The National Pork Producers Council, the association for the $20 billion pork industry, said the new system will create a more symbiotic relationship with USDA workers who will "partner with the pork industry to better ensure safe products are entering the marketplace," according to an issues paper the trade group distributed on Capitol Hill.

"More emphasis will be placed on preventing contamination rather than reacting to it afterwards," said William James, the head veterinarian in the USDA's Food Safety and Inspection Service from 2008 to 2011, who helped develop the regulations.

"These [inspection] systems have evolved since the '80s, and they will continue to do so," he said. "We cannot do things the same ways we've always done them."

Joseph Ferguson is a former USDA hog inspector who retired in 2015 after working 23 years under the traditional inspection system as well as with a trial program that created the new proposed system.
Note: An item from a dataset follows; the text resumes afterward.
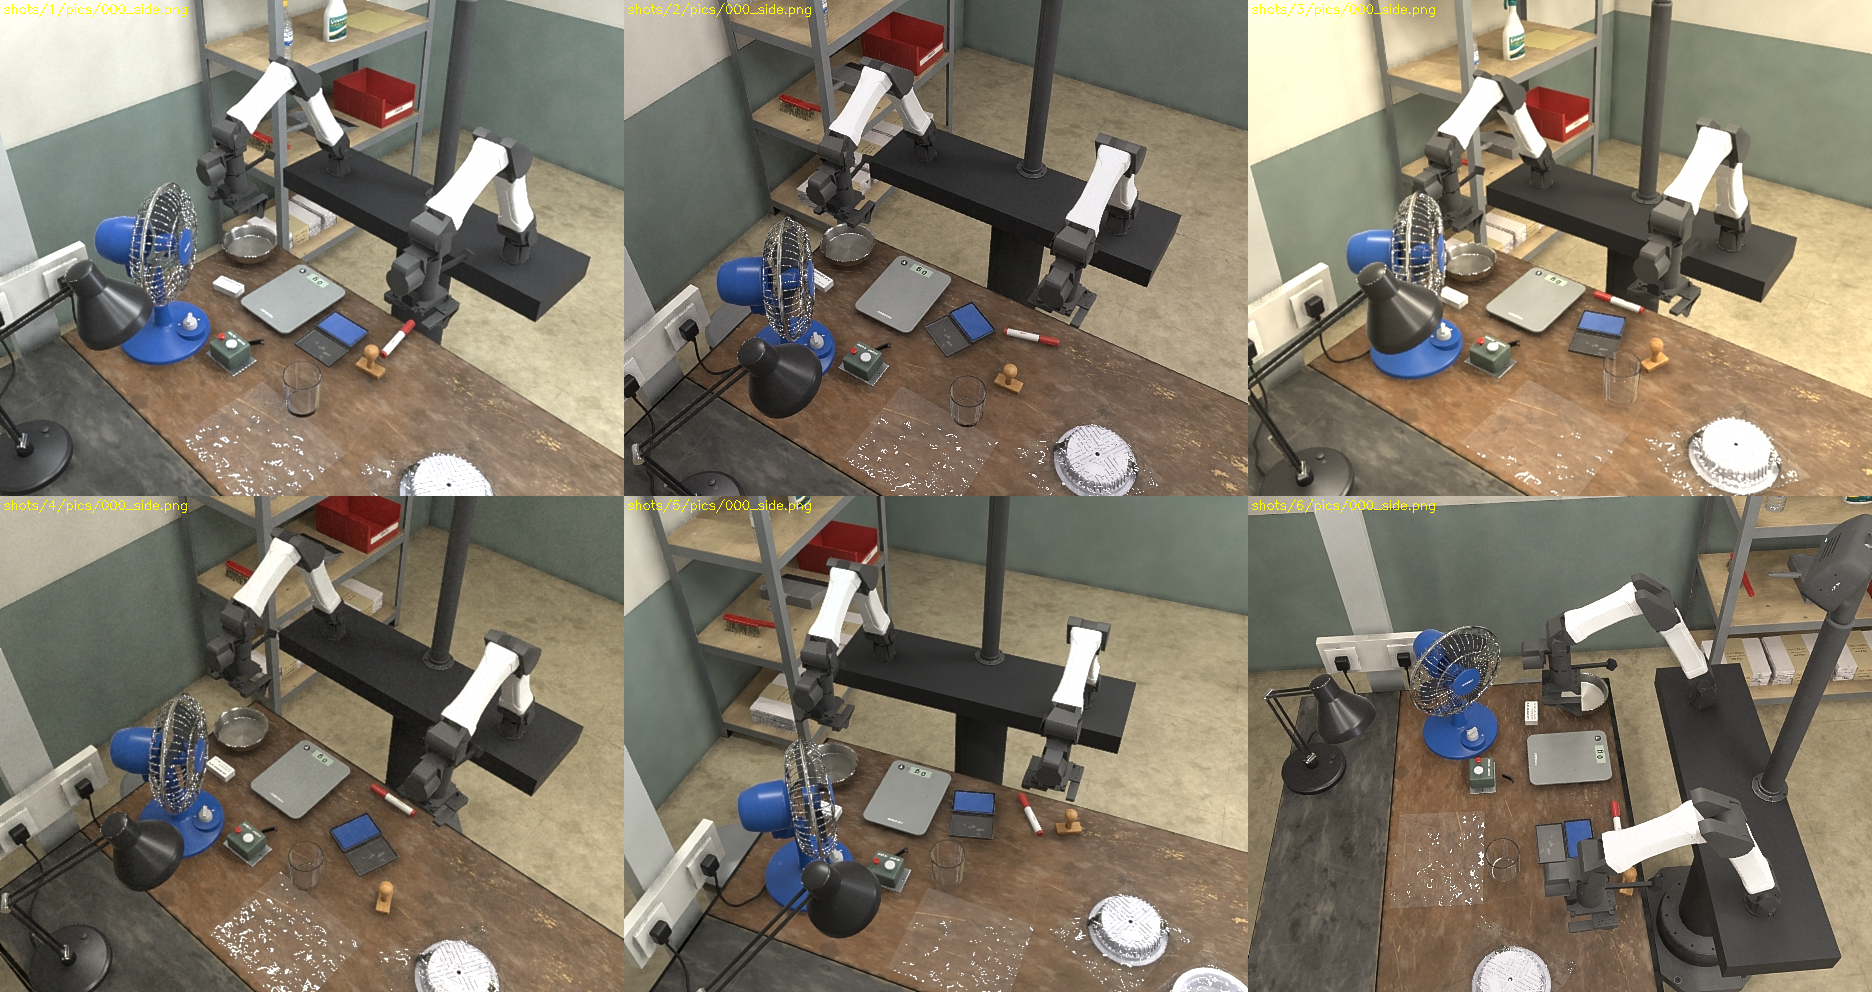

He said federal regulators lost control when plant workers supplanted them. Hog carcasses whizzed by him and the plant-paid inspectors at speeds so fast that fecal contamination -- an important indicator for E. coli and salmonella -- could not be detected.

"All the power gets handed over to the plant," Ferguson said. "I saw the alleged inspections that were performed by plant workers; they weren't inspections. They were supposed to meet or exceed USDA standards -- I never saw that happen."

The proposed hog slaughter rule is based on a study that began 20 years ago, ultimately including five large plants. Efforts to expand the program have sputtered under past administrations, but Trump administration officials have told industry trade groups that they expect the proposed regulations to soon become final. They say 40 of the 612 hog plants not already using the new system will begin using the program. Collectively, agriculture officials say, these plants will produce 90 percent of the pork produced in the United States.

An analysis by the USDA of 35 of the 40 plants estimated that the number of federal inspectors would shrink from 365 to 218. That same analysis estimated that the new system will save $6 million annually and that large plants -- by increasing their line speeds by more than 12 percent -- will increase their profits annually by more than $2 million dollars. The current cap on line speed is 1,106 hogs per hour or 18 hogs per minute.